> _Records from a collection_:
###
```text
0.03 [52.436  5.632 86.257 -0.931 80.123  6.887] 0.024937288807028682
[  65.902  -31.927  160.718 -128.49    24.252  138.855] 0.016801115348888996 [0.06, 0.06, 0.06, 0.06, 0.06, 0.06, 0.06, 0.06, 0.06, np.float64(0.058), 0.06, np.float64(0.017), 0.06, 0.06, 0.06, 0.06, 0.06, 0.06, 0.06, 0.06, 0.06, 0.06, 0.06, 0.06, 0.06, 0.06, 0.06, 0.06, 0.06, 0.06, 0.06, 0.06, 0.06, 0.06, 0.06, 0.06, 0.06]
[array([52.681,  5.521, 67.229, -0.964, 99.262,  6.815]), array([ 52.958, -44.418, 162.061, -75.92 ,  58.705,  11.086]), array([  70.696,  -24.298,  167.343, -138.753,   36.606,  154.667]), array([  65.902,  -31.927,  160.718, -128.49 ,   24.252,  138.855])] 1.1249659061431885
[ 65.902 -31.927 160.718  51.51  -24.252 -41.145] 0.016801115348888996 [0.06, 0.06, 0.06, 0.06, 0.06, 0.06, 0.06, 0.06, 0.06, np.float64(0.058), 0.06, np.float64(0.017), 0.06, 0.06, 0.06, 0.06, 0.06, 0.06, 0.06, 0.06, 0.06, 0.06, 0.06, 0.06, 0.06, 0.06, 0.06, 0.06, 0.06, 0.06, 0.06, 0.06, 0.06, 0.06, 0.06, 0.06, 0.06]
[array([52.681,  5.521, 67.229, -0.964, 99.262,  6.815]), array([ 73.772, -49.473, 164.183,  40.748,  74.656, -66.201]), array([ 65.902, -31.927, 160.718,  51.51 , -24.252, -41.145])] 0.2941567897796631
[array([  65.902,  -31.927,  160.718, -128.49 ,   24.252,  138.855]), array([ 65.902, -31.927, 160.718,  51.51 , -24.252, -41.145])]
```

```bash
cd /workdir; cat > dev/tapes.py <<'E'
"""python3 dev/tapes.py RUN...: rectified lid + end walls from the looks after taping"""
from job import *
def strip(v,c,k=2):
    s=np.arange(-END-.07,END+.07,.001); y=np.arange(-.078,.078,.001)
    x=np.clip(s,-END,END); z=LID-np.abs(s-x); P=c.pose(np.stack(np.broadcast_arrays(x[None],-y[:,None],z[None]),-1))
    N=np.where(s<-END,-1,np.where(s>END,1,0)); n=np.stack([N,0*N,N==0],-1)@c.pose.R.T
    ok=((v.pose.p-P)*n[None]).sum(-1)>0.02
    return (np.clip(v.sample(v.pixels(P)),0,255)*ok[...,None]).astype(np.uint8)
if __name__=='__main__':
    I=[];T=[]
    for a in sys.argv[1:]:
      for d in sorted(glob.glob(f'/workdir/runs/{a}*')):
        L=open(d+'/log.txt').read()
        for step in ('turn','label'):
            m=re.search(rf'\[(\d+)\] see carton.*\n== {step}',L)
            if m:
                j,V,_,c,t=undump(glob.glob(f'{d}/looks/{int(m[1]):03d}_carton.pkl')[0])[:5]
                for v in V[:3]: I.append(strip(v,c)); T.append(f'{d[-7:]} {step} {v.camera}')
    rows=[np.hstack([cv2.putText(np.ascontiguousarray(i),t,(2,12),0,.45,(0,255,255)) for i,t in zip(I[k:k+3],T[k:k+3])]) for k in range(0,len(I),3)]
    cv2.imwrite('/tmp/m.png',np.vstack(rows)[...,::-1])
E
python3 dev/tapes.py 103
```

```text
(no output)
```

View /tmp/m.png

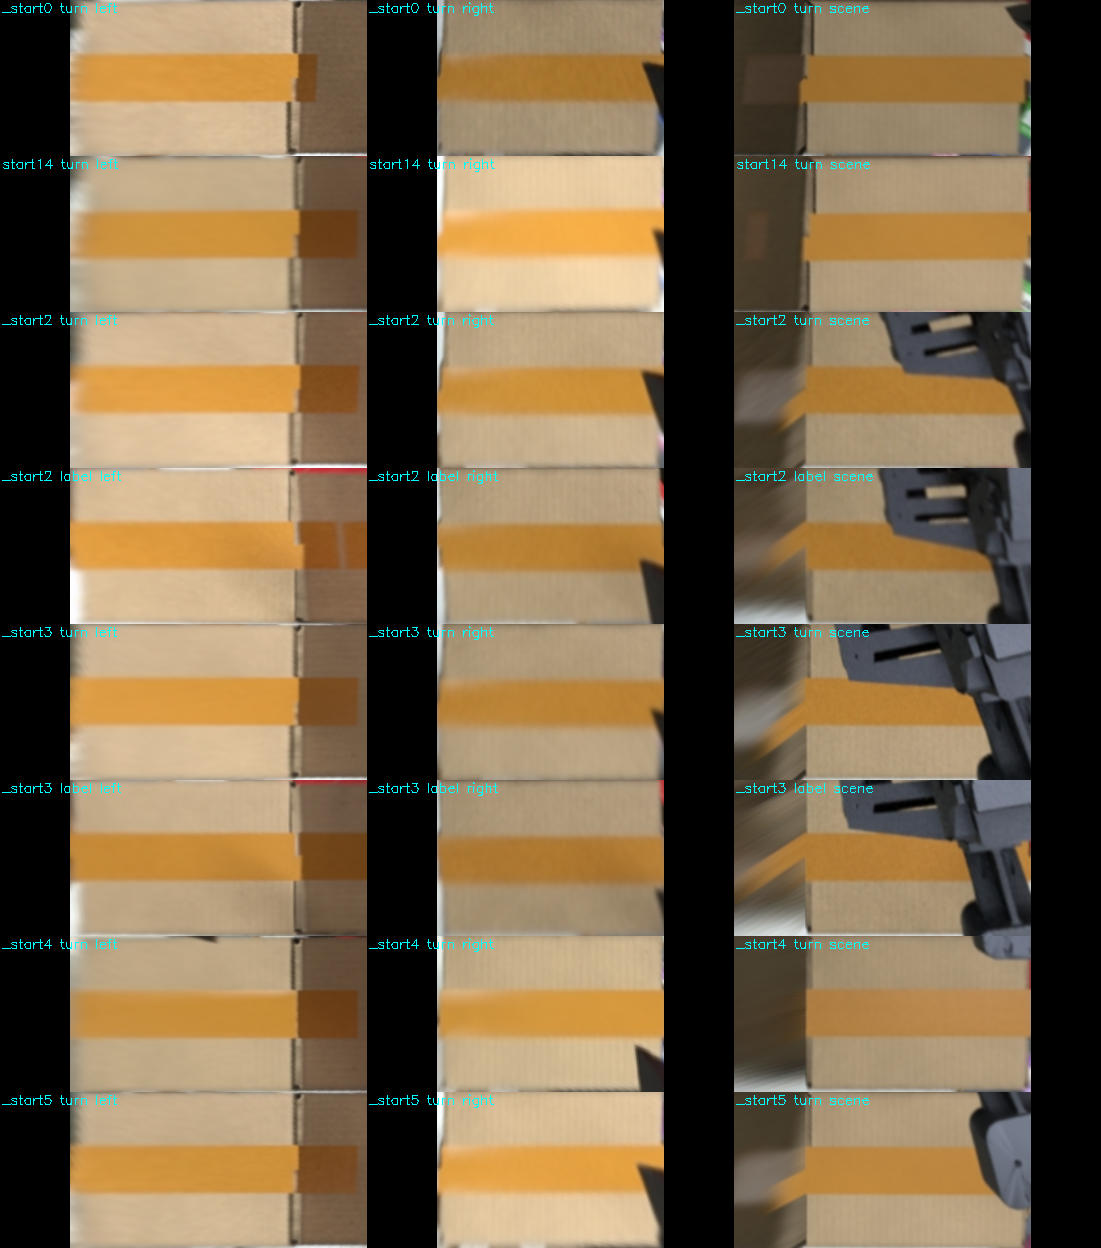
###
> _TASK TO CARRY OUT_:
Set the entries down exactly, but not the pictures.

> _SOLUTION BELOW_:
```text
0.03 [52.436  5.632 86.257 -0.931 80.123  6.887] 0.024937288807028682
[  65.902  -31.927  160.718 -128.49    24.252  138.855] 0.016801115348888996 [0.06, 0.06, 0.06, 0.06, 0.06, 0.06, 0.06, 0.06, 0.06, np.float64(0.058), 0.06, np.float64(0.017), 0.06, 0.06, 0.06, 0.06, 0.06, 0.06, 0.06, 0.06, 0.06, 0.06, 0.06, 0.06, 0.06, 0.06, 0.06, 0.06, 0.06, 0.06, 0.06, 0.06, 0.06, 0.06, 0.06, 0.06, 0.06]
[array([52.681,  5.521, 67.229, -0.964, 99.262,  6.815]), array([ 52.958, -44.418, 162.061, -75.92 ,  58.705,  11.086]), array([  70.696,  -24.298,  167.343, -138.753,   36.606,  154.667]), array([  65.902,  -31.927,  160.718, -128.49 ,   24.252,  138.855])] 1.1249659061431885
[ 65.902 -31.927 160.718  51.51  -24.252 -41.145] 0.016801115348888996 [0.06, 0.06, 0.06, 0.06, 0.06, 0.06, 0.06, 0.06, 0.06, np.float64(0.058), 0.06, np.float64(0.017), 0.06, 0.06, 0.06, 0.06, 0.06, 0.06, 0.06, 0.06, 0.06, 0.06, 0.06, 0.06, 0.06, 0.06, 0.06, 0.06, 0.06, 0.06, 0.06, 0.06, 0.06, 0.06, 0.06, 0.06, 0.06]
[array([52.681,  5.521, 67.229, -0.964, 99.262,  6.815]), array([ 73.772, -49.473, 164.183,  40.748,  74.656, -66.201]), array([ 65.902, -31.927, 160.718,  51.51 , -24.252, -41.145])] 0.2941567897796631
[array([  65.902,  -31.927,  160.718, -128.49 ,   24.252,  138.855]), array([ 65.902, -31.927, 160.718,  51.51 , -24.252, -41.145])]
```

```bash
cd /workdir; cat > dev/tapes.py <<'E'
"""python3 dev/tapes.py RUN...: rectified lid + end walls from the looks after taping"""
from job import *
def strip(v,c,k=2):
    s=np.arange(-END-.07,END+.07,.001); y=np.arange(-.078,.078,.001)
    x=np.clip(s,-END,END); z=LID-np.abs(s-x); P=c.pose(np.stack(np.broadcast_arrays(x[None],-y[:,None],z[None]),-1))
    N=np.where(s<-END,-1,np.where(s>END,1,0)); n=np.stack([N,0*N,N==0],-1)@c.pose.R.T
    ok=((v.pose.p-P)*n[None]).sum(-1)>0.02
    return (np.clip(v.sample(v.pixels(P)),0,255)*ok[...,None]).astype(np.uint8)
if __name__=='__main__':
    I=[];T=[]
    for a in sys.argv[1:]:
      for d in sorted(glob.glob(f'/workdir/runs/{a}*')):
        L=open(d+'/log.txt').read()
        for step in ('turn','label'):
            m=re.search(rf'\[(\d+)\] see carton.*\n== {step}',L)
            if m:
                j,V,_,c,t=undump(glob.glob(f'{d}/looks/{int(m[1]):03d}_carton.pkl')[0])[:5]
                for v in V[:3]: I.append(strip(v,c)); T.append(f'{d[-7:]} {step} {v.camera}')
    rows=[np.hstack([cv2.putText(np.ascontiguousarray(i),t,(2,12),0,.45,(0,255,255)) for i,t in zip(I[k:k+3],T[k:k+3])]) for k in range(0,len(I),3)]
    cv2.imwrite('/tmp/m.png',np.vstack(rows)[...,::-1])
E
python3 dev/tapes.py 103
```

```text
(no output)
```

View /tmp/m.png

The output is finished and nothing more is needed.